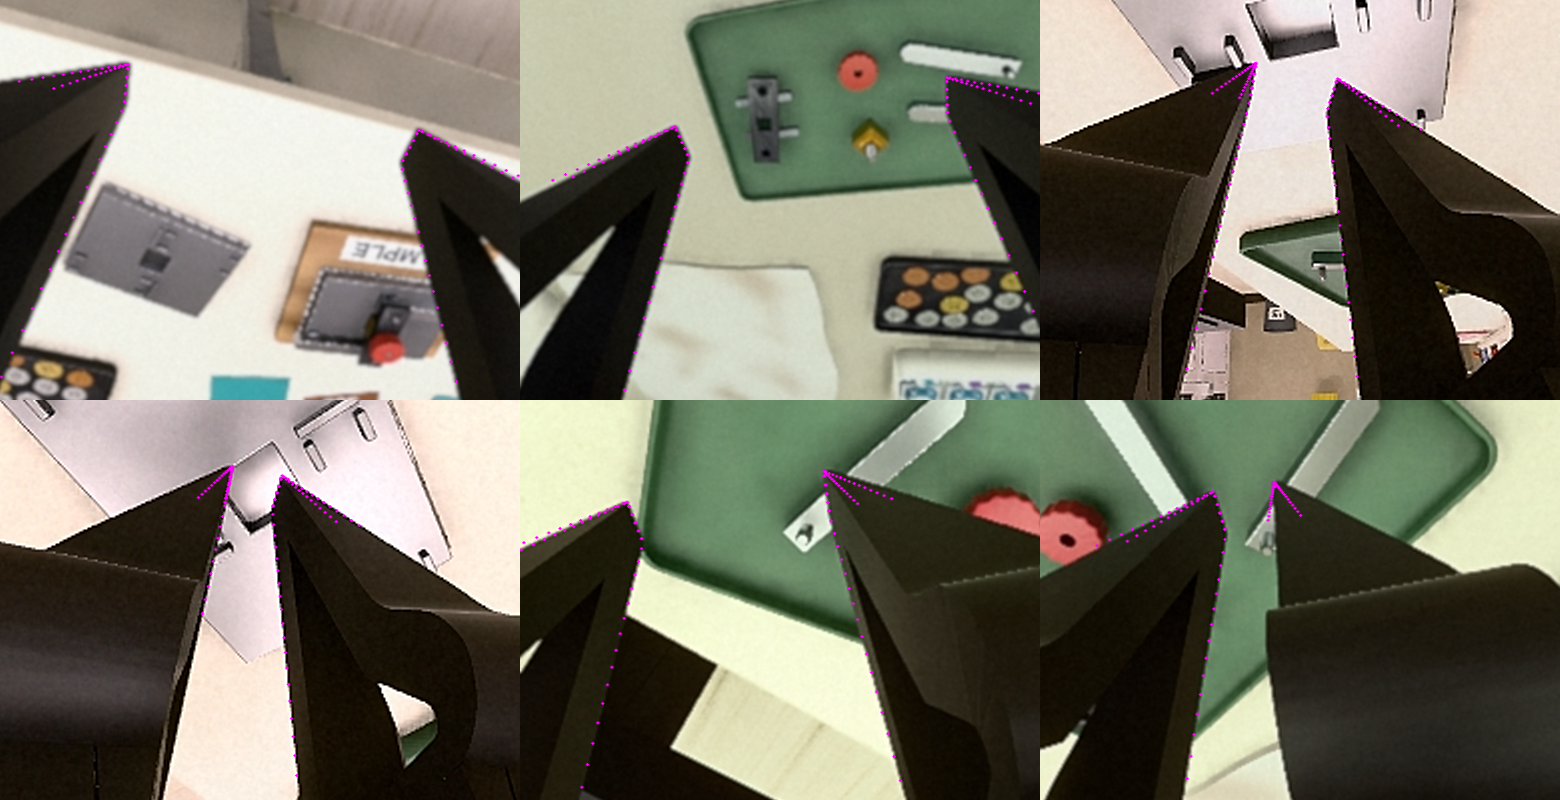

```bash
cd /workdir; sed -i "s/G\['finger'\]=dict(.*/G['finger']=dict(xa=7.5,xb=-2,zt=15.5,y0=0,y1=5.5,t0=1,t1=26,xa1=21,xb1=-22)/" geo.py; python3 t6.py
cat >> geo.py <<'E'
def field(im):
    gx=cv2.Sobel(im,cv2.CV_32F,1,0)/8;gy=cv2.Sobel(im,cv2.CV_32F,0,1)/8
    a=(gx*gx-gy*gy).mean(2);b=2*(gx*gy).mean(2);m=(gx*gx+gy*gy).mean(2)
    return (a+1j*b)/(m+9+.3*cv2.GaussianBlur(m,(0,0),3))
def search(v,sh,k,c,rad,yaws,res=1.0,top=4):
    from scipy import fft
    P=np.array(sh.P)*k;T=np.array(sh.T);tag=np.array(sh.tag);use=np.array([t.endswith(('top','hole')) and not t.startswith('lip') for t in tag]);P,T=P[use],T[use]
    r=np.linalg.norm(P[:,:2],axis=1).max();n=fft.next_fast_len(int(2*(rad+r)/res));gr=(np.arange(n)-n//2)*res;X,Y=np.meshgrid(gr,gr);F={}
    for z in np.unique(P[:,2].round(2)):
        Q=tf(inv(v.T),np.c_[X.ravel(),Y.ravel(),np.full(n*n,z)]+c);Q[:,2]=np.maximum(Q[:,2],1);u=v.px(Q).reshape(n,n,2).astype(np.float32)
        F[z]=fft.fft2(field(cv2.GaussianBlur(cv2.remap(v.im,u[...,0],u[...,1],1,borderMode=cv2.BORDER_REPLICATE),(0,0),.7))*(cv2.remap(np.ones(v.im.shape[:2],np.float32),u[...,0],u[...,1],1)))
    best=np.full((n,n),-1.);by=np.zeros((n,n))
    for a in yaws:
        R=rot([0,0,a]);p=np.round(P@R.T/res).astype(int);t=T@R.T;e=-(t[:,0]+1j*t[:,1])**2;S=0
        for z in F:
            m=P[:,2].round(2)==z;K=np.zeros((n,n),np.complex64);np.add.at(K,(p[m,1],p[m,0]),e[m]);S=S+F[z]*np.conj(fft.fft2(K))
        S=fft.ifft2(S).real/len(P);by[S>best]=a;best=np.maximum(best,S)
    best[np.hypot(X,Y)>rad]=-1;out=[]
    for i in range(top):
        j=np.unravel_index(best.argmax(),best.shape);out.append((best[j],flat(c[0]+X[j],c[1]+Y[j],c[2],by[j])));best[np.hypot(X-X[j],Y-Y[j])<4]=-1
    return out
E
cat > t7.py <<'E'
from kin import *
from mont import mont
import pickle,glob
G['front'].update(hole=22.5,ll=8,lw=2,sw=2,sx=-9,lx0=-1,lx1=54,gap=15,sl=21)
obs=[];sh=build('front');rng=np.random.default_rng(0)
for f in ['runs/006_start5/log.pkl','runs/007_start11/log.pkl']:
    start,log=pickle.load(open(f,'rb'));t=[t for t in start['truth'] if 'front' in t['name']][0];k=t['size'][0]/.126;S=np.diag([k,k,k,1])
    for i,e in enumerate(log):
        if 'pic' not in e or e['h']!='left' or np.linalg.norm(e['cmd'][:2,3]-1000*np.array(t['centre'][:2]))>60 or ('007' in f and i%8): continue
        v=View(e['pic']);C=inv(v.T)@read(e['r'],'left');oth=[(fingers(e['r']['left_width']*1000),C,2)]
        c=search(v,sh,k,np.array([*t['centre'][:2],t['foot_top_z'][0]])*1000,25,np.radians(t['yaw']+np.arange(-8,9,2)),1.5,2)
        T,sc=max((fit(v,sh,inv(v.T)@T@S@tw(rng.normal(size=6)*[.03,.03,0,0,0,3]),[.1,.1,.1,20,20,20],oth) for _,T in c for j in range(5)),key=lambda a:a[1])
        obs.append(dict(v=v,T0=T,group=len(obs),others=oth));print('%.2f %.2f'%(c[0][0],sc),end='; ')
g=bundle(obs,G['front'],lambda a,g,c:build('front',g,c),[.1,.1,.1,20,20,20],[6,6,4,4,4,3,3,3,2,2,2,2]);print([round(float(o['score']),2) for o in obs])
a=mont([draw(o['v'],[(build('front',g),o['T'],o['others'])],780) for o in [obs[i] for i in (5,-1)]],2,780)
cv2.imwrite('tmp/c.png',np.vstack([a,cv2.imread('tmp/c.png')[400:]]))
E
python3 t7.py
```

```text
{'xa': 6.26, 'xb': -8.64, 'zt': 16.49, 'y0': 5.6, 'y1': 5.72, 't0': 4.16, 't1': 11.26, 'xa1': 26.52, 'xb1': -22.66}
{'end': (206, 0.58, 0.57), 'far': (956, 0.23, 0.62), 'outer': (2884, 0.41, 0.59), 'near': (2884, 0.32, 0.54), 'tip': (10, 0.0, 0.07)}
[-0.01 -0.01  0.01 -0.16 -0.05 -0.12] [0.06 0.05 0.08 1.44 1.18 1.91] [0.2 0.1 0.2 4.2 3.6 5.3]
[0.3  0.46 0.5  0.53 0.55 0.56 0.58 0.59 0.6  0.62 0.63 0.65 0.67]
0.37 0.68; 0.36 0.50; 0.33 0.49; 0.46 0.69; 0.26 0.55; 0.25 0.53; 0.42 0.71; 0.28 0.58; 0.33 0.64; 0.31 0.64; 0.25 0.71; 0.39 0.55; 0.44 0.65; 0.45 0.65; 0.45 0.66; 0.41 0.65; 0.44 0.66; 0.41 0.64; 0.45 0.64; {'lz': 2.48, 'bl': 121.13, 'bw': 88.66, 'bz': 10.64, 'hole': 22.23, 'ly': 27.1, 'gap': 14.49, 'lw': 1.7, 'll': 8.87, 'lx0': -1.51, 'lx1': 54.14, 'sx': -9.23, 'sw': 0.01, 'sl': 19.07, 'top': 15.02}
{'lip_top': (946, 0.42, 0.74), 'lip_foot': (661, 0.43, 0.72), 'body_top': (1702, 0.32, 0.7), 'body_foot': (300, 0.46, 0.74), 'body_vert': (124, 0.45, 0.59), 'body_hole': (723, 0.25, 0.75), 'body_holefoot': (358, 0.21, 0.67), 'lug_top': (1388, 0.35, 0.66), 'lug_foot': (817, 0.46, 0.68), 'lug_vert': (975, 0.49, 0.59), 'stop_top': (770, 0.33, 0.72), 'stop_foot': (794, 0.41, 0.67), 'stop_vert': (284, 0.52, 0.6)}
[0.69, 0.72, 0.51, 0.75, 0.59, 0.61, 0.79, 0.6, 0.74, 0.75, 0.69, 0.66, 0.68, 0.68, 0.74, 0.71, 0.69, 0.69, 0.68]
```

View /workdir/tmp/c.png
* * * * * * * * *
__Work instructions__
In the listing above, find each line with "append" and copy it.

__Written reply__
        j=np.unravel_index(best.argmax(),best.shape);out.append((best[j],flat(c[0]+X[j],c[1]+Y[j],c[2],by[j])));best[np.hypot(X-X[j],Y-Y[j])<4]=-1
        obs.append(dict(v=v,T0=T,group=len(obs),others=oth));print('%.2f %.2f'%(c[0][0],sc),end='; ')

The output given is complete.